Magnifica Arabia Saudita. Il Rally è ancora molto isolato dal tessuto sociale del Regno. La gente qui la Dakar non la conosce, la ignora, non è invitata. La corsa vive in una specie di lungo corridoio e attraversa il Paese senza essere notata. Spunta in superficie nella giornata di riposo di Riyadh e a Dammam per l’epilogo. Probabilmente ci vuole tempo, ma sicuramente anche un aiutino. In Arabia Saudita non c’è la tradizione lampo creata dal suo nascere in Francia e nell’attraversamento dell’Europa gelata, e tanto meno lo stupendo delirio di passione preesistente su cui è esplosa la Dakar in Sud America. La Dakar in Arabia Saudita è un bello spettacolo in un teatro vuoto. Meglio ancora, in uno studio televisivo, vuoto, anche se poi in “occidente” lo spettacolo entra in tutte le case. E con esso lo scenario mozzafiato.

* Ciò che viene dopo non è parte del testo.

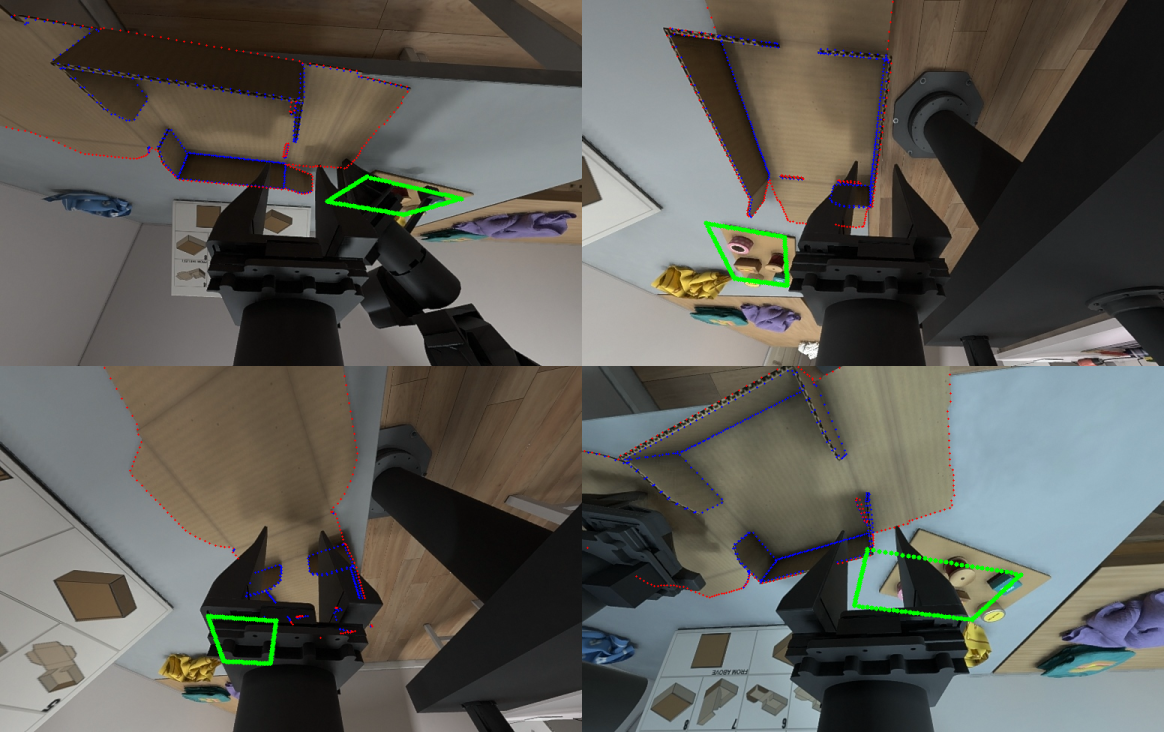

Lo spettacolo del Deserto Arabo davvero toglie il fiato, ferma il respiro. Sotto questo aspetto la Dakar non delude, anzi. È tornata la grandiosità della solitudine nell’infinito che aveva segnato l’epopea delle origini africane. Quel senso di paura dell’io contro qualcosa di maestoso che può anche non essere solo bello. Le immagini foto e televisive sono mozzafiato e disegnano lo spettacolo senza fine del Pilota solitario alle prese con un’immensità dura e affascinante. L’oceano di dune, le sue onde cortissime a ripetizione o altissime all’improvviso, ferma il cuore sull’avventura dello sfidante solitario. È spettacolo di immagine purissima, di cuore in gola, di vertigine orizzontale.